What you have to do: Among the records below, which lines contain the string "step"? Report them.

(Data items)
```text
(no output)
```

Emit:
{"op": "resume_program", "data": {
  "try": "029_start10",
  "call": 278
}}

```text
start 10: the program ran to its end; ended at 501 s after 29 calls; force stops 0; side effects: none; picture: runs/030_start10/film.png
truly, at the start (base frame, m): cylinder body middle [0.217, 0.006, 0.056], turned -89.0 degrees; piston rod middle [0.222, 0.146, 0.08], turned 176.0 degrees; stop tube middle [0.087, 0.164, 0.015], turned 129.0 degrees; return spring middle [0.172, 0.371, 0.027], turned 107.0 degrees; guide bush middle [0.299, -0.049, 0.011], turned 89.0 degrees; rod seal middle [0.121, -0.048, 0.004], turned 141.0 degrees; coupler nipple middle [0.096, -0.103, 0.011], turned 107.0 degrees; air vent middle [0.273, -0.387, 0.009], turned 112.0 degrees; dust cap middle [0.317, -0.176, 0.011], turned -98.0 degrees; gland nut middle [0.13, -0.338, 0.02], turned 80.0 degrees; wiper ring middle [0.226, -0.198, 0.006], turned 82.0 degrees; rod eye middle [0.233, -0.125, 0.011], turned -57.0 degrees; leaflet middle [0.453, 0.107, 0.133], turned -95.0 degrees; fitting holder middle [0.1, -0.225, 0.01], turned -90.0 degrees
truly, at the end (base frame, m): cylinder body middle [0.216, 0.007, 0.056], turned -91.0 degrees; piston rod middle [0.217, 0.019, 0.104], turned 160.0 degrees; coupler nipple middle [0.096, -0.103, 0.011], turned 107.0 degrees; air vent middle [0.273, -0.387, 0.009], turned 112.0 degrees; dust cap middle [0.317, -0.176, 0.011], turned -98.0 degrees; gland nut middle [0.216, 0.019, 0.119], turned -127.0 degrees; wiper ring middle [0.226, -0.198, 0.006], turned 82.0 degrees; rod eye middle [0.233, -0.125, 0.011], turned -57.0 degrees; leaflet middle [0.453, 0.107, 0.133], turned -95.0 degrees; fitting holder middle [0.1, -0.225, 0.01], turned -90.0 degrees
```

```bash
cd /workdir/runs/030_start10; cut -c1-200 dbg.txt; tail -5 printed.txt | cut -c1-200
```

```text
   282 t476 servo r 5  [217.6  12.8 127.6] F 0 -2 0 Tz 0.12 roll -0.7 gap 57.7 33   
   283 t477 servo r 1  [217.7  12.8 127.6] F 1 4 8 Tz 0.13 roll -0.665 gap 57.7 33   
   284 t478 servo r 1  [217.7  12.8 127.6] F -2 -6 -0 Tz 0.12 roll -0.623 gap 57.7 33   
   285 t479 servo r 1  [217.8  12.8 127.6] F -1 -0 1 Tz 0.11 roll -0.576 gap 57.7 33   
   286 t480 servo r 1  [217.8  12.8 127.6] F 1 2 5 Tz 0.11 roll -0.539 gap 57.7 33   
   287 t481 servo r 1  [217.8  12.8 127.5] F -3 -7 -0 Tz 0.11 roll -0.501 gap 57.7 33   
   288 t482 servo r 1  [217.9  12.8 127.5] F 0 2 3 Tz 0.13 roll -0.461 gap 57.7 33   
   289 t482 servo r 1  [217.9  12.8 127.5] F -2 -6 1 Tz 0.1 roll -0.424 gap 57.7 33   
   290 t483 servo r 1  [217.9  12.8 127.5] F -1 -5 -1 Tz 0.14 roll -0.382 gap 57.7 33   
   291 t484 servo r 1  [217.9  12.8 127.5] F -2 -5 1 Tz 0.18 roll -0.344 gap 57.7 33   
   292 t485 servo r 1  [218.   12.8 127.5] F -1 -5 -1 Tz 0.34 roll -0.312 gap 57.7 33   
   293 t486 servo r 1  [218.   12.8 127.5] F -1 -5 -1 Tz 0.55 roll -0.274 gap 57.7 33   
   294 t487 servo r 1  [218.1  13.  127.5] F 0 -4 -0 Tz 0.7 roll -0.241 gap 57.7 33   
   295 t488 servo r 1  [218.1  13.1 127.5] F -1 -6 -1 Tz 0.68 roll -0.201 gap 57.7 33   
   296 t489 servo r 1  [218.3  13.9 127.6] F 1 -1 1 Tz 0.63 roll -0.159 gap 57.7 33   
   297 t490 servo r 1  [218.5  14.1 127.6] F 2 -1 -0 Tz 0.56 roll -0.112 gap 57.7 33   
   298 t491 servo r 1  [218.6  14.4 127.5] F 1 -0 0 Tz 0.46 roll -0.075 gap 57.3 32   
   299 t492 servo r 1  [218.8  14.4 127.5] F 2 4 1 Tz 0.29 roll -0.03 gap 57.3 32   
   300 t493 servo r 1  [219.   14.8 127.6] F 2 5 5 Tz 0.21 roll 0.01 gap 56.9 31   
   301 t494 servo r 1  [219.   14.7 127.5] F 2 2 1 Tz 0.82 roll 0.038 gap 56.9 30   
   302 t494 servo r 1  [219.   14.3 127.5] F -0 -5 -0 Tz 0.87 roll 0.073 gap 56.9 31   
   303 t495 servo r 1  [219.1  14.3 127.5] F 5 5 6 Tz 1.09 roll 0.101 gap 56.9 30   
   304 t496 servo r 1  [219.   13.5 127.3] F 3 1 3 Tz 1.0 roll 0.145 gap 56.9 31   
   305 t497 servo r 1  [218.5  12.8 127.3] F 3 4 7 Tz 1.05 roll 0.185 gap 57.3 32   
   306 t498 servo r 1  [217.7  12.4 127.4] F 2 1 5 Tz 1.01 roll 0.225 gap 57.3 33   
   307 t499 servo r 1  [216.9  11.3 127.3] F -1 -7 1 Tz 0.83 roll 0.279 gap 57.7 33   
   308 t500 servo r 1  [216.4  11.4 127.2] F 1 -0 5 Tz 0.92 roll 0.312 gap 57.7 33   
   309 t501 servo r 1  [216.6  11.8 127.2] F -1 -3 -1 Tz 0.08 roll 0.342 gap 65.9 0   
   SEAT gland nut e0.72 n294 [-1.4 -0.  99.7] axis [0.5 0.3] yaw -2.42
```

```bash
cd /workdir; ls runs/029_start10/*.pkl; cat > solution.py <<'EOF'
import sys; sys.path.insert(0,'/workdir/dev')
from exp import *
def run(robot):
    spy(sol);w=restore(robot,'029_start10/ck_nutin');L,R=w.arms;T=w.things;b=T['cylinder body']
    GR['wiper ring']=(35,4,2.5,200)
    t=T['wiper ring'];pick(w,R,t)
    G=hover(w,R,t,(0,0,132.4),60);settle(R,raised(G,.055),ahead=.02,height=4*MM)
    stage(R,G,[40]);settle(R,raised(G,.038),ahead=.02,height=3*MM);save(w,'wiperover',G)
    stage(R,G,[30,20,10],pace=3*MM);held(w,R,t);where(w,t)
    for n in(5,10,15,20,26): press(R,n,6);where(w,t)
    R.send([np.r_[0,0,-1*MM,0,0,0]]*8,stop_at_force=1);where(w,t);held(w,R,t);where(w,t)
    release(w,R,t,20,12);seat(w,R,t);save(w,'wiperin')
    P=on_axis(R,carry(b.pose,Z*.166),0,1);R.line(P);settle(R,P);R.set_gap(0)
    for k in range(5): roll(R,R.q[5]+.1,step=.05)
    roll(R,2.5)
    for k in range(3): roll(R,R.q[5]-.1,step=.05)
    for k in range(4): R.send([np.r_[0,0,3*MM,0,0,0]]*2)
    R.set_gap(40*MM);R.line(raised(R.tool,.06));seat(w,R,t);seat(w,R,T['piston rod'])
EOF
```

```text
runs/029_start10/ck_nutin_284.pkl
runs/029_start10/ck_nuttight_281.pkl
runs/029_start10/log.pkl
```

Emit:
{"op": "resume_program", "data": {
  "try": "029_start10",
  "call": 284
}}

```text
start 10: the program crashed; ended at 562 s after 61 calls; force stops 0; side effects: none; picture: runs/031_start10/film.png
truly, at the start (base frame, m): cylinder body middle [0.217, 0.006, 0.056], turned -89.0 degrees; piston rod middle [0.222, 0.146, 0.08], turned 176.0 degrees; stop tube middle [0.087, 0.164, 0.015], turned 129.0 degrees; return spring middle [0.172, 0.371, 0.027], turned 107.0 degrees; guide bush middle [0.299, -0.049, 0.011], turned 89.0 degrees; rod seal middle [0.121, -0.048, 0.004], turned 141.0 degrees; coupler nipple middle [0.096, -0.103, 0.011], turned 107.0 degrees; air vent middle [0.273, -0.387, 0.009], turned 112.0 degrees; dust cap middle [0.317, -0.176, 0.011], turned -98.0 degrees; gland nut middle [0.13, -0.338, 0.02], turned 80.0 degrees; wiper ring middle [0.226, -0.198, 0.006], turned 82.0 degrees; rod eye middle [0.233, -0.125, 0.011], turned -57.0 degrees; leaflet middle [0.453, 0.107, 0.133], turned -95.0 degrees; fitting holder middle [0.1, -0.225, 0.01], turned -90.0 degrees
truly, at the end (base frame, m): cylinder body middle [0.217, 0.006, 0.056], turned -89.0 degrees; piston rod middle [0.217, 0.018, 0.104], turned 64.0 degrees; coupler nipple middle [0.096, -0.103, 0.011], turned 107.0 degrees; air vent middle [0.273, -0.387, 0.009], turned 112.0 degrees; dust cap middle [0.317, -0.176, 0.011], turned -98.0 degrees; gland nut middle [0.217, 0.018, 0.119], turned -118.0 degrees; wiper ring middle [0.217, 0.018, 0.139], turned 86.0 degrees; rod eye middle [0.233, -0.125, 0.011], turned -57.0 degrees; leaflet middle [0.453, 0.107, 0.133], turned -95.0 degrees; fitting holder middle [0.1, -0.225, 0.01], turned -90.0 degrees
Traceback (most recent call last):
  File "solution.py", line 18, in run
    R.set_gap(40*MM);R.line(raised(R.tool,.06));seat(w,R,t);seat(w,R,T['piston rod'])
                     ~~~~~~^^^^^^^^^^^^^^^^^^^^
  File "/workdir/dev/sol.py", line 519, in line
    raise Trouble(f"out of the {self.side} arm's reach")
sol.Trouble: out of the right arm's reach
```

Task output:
    for k in range(5): roll(R,R.q[5]+.1,step=.05)
    for k in range(3): roll(R,R.q[5]-.1,step=.05)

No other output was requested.